Modeling Tidal Marsh Distribution with Sea-Level Rise: Evaluating the Role of Vegetation, Sediment, and Upland Habitat in Marsh Resiliency

Tidal marshes maintain elevation relative to sea level through accumulation of mineral and organic matter, yet this dynamic accumulation feedback mechanism has not been modeled widely in the context of accelerated sea-level rise. Uncertainties exist about tidal marsh resiliency to accelerated sea-level rise, reduced sediment supply, reduced plant productivity under increased inundation, and limited upland habitat for marsh migration. We examined marsh resiliency under these uncertainties using the Marsh Equilibrium Model, a mechanistic, elevation-based soil cohort model, using a rich data set of plant productivity and physical properties from sites across the estuarine salinity gradient. Four tidal marshes were chosen along this gradient: two islands and two with adjacent uplands. Varying century sea-level rise (52, 100, 165, 180 cm) and suspended sediment concentrations (100%, 50%, and 25% of current concentrations), we simulated marsh accretion across vegetated elevations for 100 years, applying the results to high spatial resolution digital elevation models to quantify potential changes in marsh distributions. At low rates of sea-level rise and mid-high sediment concentrations, all marshes maintained vegetated elevations indicative of mid/high marsh habitat. With century sea-level rise at 100 and 165 cm, marshes shifted to low marsh elevations; mid/high marsh elevations were found only in former uplands.

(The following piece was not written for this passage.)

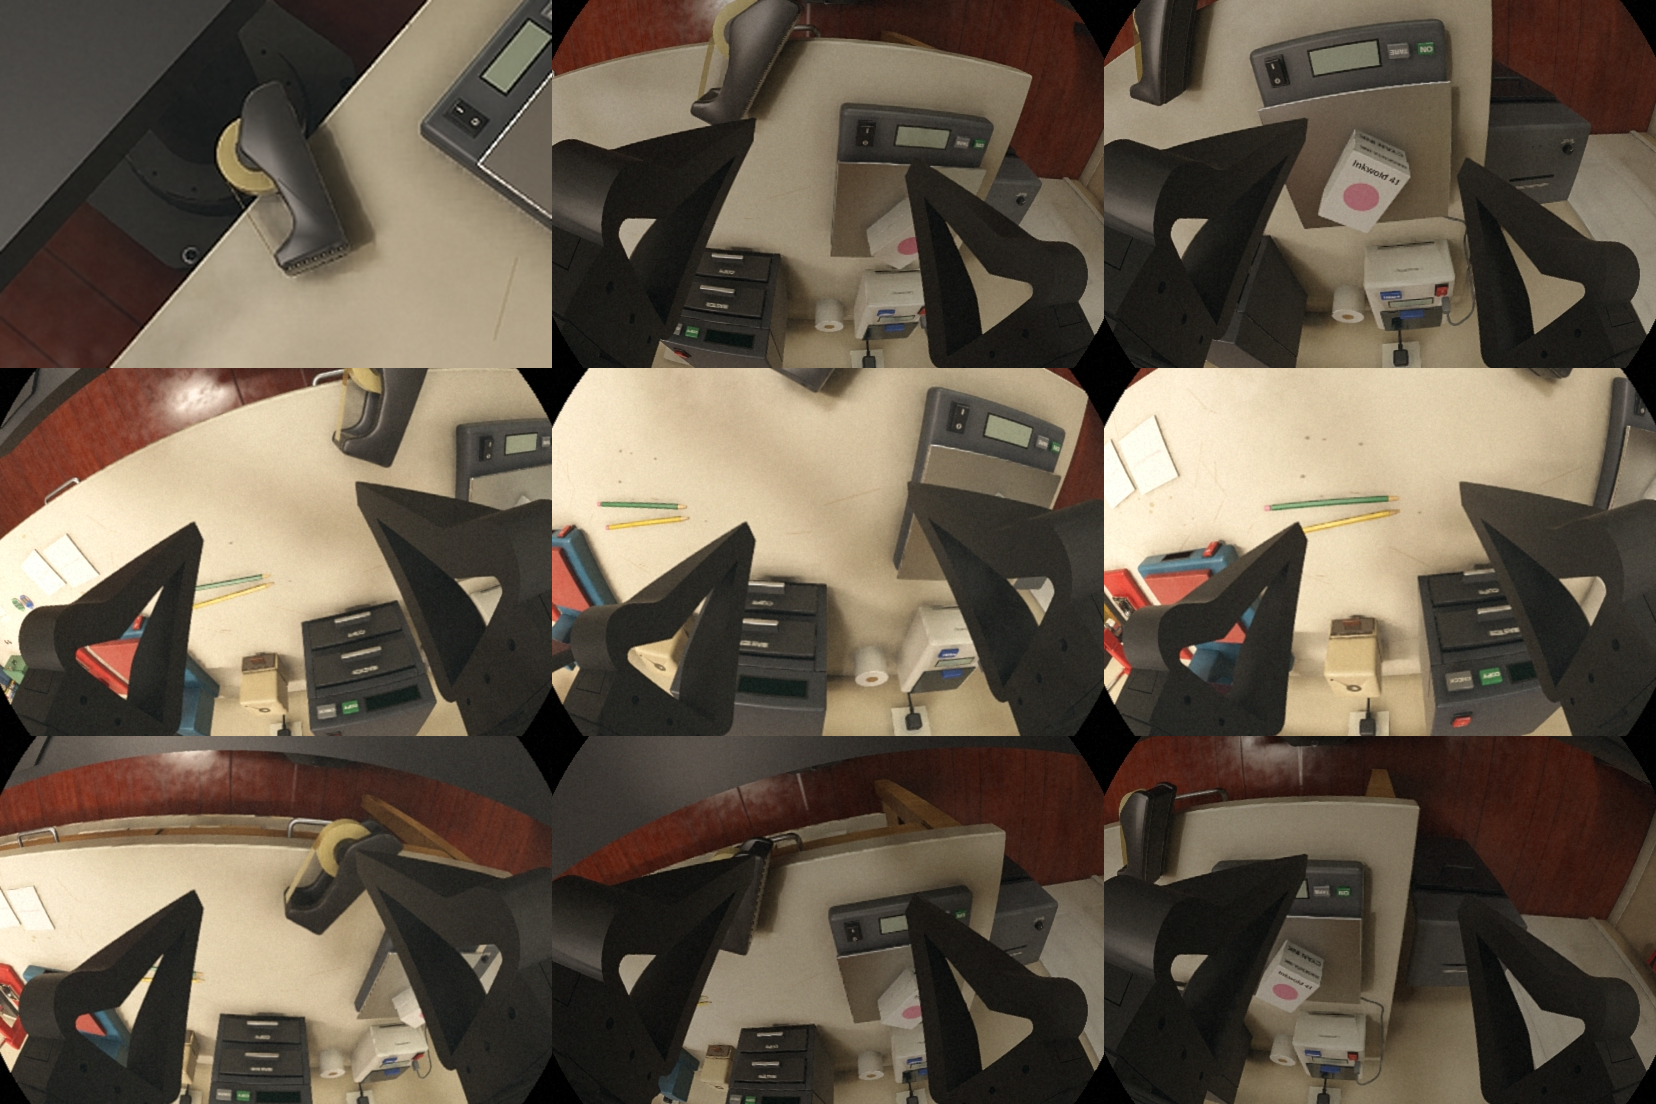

At the highest century sea-level rise and lowest sediment concentrations, the island marshes became dominated by mudflat elevations. Under the same sediment concentrations, low salinity brackish marshes containing highly productive vegetation had slower elevation loss compared to more saline sites with lower productivity. A similar trend was documented when comparing against a marsh accretion model that did not model vegetation feedbacks. Elevation predictions using the Marsh Equilibrium Model highlight the importance of including vegetation responses to sea-level rise. These results also emphasize the importance of adjacent uplands for long-term marsh survival and incorporating such areas in conservation planning efforts.